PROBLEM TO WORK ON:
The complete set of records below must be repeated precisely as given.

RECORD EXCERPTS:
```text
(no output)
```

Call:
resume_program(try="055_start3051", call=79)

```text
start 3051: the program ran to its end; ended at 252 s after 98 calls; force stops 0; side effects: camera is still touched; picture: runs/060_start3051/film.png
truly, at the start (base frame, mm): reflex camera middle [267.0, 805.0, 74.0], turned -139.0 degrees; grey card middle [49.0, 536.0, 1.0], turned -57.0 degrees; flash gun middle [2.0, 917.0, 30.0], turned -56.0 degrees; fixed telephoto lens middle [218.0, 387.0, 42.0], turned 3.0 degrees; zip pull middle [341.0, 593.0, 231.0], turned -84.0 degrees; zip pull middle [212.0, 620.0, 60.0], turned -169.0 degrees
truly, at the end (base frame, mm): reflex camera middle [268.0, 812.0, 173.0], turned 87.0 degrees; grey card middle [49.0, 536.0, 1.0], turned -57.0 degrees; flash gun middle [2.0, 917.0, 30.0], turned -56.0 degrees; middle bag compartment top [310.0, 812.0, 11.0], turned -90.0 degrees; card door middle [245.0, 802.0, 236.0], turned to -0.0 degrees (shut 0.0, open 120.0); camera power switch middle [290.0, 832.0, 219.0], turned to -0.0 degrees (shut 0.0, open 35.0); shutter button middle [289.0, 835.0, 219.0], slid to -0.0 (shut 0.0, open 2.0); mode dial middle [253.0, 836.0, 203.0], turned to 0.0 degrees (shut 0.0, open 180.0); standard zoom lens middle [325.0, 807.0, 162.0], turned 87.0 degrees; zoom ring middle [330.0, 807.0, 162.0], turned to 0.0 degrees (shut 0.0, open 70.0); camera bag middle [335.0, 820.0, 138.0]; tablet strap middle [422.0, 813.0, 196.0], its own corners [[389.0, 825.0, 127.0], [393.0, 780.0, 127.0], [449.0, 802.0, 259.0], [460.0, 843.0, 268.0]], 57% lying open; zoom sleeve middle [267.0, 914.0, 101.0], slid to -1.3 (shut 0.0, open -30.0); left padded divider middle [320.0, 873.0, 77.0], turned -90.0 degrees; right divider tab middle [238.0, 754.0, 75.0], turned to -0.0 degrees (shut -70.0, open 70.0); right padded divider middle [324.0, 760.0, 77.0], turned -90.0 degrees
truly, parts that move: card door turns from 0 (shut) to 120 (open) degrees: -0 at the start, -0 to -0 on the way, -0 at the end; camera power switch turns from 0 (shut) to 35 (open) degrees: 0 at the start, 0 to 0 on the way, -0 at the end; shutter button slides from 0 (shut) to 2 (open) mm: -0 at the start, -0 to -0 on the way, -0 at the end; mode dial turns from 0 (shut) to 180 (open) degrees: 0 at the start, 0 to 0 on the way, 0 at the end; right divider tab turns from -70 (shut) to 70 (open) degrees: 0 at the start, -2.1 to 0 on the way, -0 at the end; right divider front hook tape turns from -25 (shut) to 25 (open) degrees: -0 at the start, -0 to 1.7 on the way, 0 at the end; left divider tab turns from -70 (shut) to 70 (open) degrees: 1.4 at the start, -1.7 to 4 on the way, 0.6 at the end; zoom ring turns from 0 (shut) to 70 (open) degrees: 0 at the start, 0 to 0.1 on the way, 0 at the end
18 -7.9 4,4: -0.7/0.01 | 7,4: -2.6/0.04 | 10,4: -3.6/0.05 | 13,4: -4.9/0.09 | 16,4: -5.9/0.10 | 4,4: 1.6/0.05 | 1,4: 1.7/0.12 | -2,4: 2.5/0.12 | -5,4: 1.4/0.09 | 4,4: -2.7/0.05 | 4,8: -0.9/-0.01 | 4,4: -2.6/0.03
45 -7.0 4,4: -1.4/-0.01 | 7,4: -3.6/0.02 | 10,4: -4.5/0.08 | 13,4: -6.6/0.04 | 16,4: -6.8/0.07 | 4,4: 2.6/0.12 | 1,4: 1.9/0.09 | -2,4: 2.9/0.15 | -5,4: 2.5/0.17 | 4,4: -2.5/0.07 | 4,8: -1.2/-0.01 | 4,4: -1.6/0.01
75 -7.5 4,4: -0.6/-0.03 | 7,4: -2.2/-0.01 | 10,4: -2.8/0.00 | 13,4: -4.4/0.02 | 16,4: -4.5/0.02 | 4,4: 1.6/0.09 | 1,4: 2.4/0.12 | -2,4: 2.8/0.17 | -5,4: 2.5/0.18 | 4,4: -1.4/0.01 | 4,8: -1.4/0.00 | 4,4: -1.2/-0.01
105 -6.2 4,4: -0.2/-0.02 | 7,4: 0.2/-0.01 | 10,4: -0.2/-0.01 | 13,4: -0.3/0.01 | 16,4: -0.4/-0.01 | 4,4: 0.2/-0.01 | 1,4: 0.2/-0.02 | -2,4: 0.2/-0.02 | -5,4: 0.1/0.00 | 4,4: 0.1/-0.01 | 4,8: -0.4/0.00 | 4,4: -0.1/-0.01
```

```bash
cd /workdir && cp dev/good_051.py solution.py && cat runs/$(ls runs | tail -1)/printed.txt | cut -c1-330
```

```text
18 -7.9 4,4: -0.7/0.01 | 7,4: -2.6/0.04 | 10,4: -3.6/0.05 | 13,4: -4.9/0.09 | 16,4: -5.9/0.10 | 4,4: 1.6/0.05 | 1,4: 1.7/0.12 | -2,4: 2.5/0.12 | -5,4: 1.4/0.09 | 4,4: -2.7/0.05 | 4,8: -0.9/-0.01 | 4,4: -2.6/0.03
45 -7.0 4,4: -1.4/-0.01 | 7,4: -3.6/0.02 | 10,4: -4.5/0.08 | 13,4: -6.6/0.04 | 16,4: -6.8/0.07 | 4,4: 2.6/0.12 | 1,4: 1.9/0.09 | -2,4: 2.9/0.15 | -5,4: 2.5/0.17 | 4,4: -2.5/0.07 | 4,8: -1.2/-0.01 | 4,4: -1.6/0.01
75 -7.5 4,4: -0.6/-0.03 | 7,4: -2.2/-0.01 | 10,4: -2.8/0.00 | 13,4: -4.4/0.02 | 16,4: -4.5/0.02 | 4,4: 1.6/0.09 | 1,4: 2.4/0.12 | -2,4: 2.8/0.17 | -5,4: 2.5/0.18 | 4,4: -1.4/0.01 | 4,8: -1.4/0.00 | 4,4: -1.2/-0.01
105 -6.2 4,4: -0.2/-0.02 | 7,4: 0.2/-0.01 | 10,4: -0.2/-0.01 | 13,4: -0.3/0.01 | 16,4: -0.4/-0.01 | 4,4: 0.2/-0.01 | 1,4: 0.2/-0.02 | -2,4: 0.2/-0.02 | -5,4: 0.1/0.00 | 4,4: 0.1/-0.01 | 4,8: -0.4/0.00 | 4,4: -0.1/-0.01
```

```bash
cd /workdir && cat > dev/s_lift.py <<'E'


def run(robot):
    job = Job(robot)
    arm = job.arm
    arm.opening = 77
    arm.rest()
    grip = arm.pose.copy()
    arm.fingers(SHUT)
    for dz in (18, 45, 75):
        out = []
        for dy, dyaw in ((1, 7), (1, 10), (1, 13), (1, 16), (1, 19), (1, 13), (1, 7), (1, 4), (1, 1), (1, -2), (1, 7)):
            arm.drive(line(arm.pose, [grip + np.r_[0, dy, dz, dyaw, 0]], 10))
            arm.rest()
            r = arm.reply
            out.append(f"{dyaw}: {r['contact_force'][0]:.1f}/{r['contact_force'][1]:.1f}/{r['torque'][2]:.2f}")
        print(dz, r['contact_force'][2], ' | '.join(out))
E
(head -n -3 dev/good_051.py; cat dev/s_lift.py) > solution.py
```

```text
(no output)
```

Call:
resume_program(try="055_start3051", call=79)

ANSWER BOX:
```text
(no output)
```

Call:
resume_program(try="055_start3051", call=79)

```text
start 3051: the program ran to its end; ended at 252 s after 98 calls; force stops 0; side effects: camera is still touched; picture: runs/060_start3051/film.png
truly, at the start (base frame, mm): reflex camera middle [267.0, 805.0, 74.0], turned -139.0 degrees; grey card middle [49.0, 536.0, 1.0], turned -57.0 degrees; flash gun middle [2.0, 917.0, 30.0], turned -56.0 degrees; fixed telephoto lens middle [218.0, 387.0, 42.0], turned 3.0 degrees; zip pull middle [341.0, 593.0, 231.0], turned -84.0 degrees; zip pull middle [212.0, 620.0, 60.0], turned -169.0 degrees
truly, at the end (base frame, mm): reflex camera middle [268.0, 812.0, 173.0], turned 87.0 degrees; grey card middle [49.0, 536.0, 1.0], turned -57.0 degrees; flash gun middle [2.0, 917.0, 30.0], turned -56.0 degrees; middle bag compartment top [310.0, 812.0, 11.0], turned -90.0 degrees; card door middle [245.0, 802.0, 236.0], turned to -0.0 degrees (shut 0.0, open 120.0); camera power switch middle [290.0, 832.0, 219.0], turned to -0.0 degrees (shut 0.0, open 35.0); shutter button middle [289.0, 835.0, 219.0], slid to -0.0 (shut 0.0, open 2.0); mode dial middle [253.0, 836.0, 203.0], turned to 0.0 degrees (shut 0.0, open 180.0); standard zoom lens middle [325.0, 807.0, 162.0], turned 87.0 degrees; zoom ring middle [330.0, 807.0, 162.0], turned to 0.0 degrees (shut 0.0, open 70.0); camera bag middle [335.0, 820.0, 138.0]; tablet strap middle [422.0, 813.0, 196.0], its own corners [[389.0, 825.0, 127.0], [393.0, 780.0, 127.0], [449.0, 802.0, 259.0], [460.0, 843.0, 268.0]], 57% lying open; zoom sleeve middle [267.0, 914.0, 101.0], slid to -1.3 (shut 0.0, open -30.0); left padded divider middle [320.0, 873.0, 77.0], turned -90.0 degrees; right divider tab middle [238.0, 754.0, 75.0], turned to -0.0 degrees (shut -70.0, open 70.0); right padded divider middle [324.0, 760.0, 77.0], turned -90.0 degrees
truly, parts that move: card door turns from 0 (shut) to 120 (open) degrees: -0 at the start, -0 to -0 on the way, -0 at the end; camera power switch turns from 0 (shut) to 35 (open) degrees: 0 at the start, 0 to 0 on the way, -0 at the end; shutter button slides from 0 (shut) to 2 (open) mm: -0 at the start, -0 to -0 on the way, -0 at the end; mode dial turns from 0 (shut) to 180 (open) degrees: 0 at the start, 0 to 0 on the way, 0 at the end; right divider tab turns from -70 (shut) to 70 (open) degrees: 0 at the start, -2.1 to 0 on the way, -0 at the end; right divider front hook tape turns from -25 (shut) to 25 (open) degrees: -0 at the start, -0 to 1.7 on the way, 0 at the end; left divider tab turns from -70 (shut) to 70 (open) degrees: 1.4 at the start, -1.7 to 4 on the way, 0.6 at the end; zoom ring turns from 0 (shut) to 70 (open) degrees: 0 at the start, 0 to 0.1 on the way, 0 at the end
18 -7.9 4,4: -0.7/0.01 | 7,4: -2.6/0.04 | 10,4: -3.6/0.05 | 13,4: -4.9/0.09 | 16,4: -5.9/0.10 | 4,4: 1.6/0.05 | 1,4: 1.7/0.12 | -2,4: 2.5/0.12 | -5,4: 1.4/0.09 | 4,4: -2.7/0.05 | 4,8: -0.9/-0.01 | 4,4: -2.6/0.03
45 -7.0 4,4: -1.4/-0.01 | 7,4: -3.6/0.02 | 10,4: -4.5/0.08 | 13,4: -6.6/0.04 | 16,4: -6.8/0.07 | 4,4: 2.6/0.12 | 1,4: 1.9/0.09 | -2,4: 2.9/0.15 | -5,4: 2.5/0.17 | 4,4: -2.5/0.07 | 4,8: -1.2/-0.01 | 4,4: -1.6/0.01
75 -7.5 4,4: -0.6/-0.03 | 7,4: -2.2/-0.01 | 10,4: -2.8/0.00 | 13,4: -4.4/0.02 | 16,4: -4.5/0.02 | 4,4: 1.6/0.09 | 1,4: 2.4/0.12 | -2,4: 2.8/0.17 | -5,4: 2.5/0.18 | 4,4: -1.4/0.01 | 4,8: -1.4/0.00 | 4,4: -1.2/-0.01
105 -6.2 4,4: -0.2/-0.02 | 7,4: 0.2/-0.01 | 10,4: -0.2/-0.01 | 13,4: -0.3/0.01 | 16,4: -0.4/-0.01 | 4,4: 0.2/-0.01 | 1,4: 0.2/-0.02 | -2,4: 0.2/-0.02 | -5,4: 0.1/0.00 | 4,4: 0.1/-0.01 | 4,8: -0.4/0.00 | 4,4: -0.1/-0.01
```

```bash
cd /workdir && cp dev/good_051.py solution.py && cat runs/$(ls runs | tail -1)/printed.txt | cut -c1-330
```

```text
18 -7.9 4,4: -0.7/0.01 | 7,4: -2.6/0.04 | 10,4: -3.6/0.05 | 13,4: -4.9/0.09 | 16,4: -5.9/0.10 | 4,4: 1.6/0.05 | 1,4: 1.7/0.12 | -2,4: 2.5/0.12 | -5,4: 1.4/0.09 | 4,4: -2.7/0.05 | 4,8: -0.9/-0.01 | 4,4: -2.6/0.03
45 -7.0 4,4: -1.4/-0.01 | 7,4: -3.6/0.02 | 10,4: -4.5/0.08 | 13,4: -6.6/0.04 | 16,4: -6.8/0.07 | 4,4: 2.6/0.12 | 1,4: 1.9/0.09 | -2,4: 2.9/0.15 | -5,4: 2.5/0.17 | 4,4: -2.5/0.07 | 4,8: -1.2/-0.01 | 4,4: -1.6/0.01
75 -7.5 4,4: -0.6/-0.03 | 7,4: -2.2/-0.01 | 10,4: -2.8/0.00 | 13,4: -4.4/0.02 | 16,4: -4.5/0.02 | 4,4: 1.6/0.09 | 1,4: 2.4/0.12 | -2,4: 2.8/0.17 | -5,4: 2.5/0.18 | 4,4: -1.4/0.01 | 4,8: -1.4/0.00 | 4,4: -1.2/-0.01
105 -6.2 4,4: -0.2/-0.02 | 7,4: 0.2/-0.01 | 10,4: -0.2/-0.01 | 13,4: -0.3/0.01 | 16,4: -0.4/-0.01 | 4,4: 0.2/-0.01 | 1,4: 0.2/-0.02 | -2,4: 0.2/-0.02 | -5,4: 0.1/0.00 | 4,4: 0.1/-0.01 | 4,8: -0.4/0.00 | 4,4: -0.1/-0.01
```

```bash
cd /workdir && cat > dev/s_lift.py <<'E'


def run(robot):
    job = Job(robot)
    arm = job.arm
    arm.opening = 77
    arm.rest()
    grip = arm.pose.copy()
    arm.fingers(SHUT)
    for dz in (18, 45, 75):
        out = []
        for dy, dyaw in ((1, 7), (1, 10), (1, 13), (1, 16), (1, 19), (1, 13), (1, 7), (1, 4), (1, 1), (1, -2), (1, 7)):
            arm.drive(line(arm.pose, [grip + np.r_[0, dy, dz, dyaw, 0]], 10))
            arm.rest()
            r = arm.reply
            out.append(f"{dyaw}: {r['contact_force'][0]:.1f}/{r['contact_force'][1]:.1f}/{r['torque'][2]:.2f}")
        print(dz, r['contact_force'][2], ' | '.join(out))
E
(head -n -3 dev/good_051.py; cat dev/s_lift.py) > solution.py
```

```text
(no output)
```

Call:
resume_program(try="055_start3051", call=79)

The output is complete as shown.